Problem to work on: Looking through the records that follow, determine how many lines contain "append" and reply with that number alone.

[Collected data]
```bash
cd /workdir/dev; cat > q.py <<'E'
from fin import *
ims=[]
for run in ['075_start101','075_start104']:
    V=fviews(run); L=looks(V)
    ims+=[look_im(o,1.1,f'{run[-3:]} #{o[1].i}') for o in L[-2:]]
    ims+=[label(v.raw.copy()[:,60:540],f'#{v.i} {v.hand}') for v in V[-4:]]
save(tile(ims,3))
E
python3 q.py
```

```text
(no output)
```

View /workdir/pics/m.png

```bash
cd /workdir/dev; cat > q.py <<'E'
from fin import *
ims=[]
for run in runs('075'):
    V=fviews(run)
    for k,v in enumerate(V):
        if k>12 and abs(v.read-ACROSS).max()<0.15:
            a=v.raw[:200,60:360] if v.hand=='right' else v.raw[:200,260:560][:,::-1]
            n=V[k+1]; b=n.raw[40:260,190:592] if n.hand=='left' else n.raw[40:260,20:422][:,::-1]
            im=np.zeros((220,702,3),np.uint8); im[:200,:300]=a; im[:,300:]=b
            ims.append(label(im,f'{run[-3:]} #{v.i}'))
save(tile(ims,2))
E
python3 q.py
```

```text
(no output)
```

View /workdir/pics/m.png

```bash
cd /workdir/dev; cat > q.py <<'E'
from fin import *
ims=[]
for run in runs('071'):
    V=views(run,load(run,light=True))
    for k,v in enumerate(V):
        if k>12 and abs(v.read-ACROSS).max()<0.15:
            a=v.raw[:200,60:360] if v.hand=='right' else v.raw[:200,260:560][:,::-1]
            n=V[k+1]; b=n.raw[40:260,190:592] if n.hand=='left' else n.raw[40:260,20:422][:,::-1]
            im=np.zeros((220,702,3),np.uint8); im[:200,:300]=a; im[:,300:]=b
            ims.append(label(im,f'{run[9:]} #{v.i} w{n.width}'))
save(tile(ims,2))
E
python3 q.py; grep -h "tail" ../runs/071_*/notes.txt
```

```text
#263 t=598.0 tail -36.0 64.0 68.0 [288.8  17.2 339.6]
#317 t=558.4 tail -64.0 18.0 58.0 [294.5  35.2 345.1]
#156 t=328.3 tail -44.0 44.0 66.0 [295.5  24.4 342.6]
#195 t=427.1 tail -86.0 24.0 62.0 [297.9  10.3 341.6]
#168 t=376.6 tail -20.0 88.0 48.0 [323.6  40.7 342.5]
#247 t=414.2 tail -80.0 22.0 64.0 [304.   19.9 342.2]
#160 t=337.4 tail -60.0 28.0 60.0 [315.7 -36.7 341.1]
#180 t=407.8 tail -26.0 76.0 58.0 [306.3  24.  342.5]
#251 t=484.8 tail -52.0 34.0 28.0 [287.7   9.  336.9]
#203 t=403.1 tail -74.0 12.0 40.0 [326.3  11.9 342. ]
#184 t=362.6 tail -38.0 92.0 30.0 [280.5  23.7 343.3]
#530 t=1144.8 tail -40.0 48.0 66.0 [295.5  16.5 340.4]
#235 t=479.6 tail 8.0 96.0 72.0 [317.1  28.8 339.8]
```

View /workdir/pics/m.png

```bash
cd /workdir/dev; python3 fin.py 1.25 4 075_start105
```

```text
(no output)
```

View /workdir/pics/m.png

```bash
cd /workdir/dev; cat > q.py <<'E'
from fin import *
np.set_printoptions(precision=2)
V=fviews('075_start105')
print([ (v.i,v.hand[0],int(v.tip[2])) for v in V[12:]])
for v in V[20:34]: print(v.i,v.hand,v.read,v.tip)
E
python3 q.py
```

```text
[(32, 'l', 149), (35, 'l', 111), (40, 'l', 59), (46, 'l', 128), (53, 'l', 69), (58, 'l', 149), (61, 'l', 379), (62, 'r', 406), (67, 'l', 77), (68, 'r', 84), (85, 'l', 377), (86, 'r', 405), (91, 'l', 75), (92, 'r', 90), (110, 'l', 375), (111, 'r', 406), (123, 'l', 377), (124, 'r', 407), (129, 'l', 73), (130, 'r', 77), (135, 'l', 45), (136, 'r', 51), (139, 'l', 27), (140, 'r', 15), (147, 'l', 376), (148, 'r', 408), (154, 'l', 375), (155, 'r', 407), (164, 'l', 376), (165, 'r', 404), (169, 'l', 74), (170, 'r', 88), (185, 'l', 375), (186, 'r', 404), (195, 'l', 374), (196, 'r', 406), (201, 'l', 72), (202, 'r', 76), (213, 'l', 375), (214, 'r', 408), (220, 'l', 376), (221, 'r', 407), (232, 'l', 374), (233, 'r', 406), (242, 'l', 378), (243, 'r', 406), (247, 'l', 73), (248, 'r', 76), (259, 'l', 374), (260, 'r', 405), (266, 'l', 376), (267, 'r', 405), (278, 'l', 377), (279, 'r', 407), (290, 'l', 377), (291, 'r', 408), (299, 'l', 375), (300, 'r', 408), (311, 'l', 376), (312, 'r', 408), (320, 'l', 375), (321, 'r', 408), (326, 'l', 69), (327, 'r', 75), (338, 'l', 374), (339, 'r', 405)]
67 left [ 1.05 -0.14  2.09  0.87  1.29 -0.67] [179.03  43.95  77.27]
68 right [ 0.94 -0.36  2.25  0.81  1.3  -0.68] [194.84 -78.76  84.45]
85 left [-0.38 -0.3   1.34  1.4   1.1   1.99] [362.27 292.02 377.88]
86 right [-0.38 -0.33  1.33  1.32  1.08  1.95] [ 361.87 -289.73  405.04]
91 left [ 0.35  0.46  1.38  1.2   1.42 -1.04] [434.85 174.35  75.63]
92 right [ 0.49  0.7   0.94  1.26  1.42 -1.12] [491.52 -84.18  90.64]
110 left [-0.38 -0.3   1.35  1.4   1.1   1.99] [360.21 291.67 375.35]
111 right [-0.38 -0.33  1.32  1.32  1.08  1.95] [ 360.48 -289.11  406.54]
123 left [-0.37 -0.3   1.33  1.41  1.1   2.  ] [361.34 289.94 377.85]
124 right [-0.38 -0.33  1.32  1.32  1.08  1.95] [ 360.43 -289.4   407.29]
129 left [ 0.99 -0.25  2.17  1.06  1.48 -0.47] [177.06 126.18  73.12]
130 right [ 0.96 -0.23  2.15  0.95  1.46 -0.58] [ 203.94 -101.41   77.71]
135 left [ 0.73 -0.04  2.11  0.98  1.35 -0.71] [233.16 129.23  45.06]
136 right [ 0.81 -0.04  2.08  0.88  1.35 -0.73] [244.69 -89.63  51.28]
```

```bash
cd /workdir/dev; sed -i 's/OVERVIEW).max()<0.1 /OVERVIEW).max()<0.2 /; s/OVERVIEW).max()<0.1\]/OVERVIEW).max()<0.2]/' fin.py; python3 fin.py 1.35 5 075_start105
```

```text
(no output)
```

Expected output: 2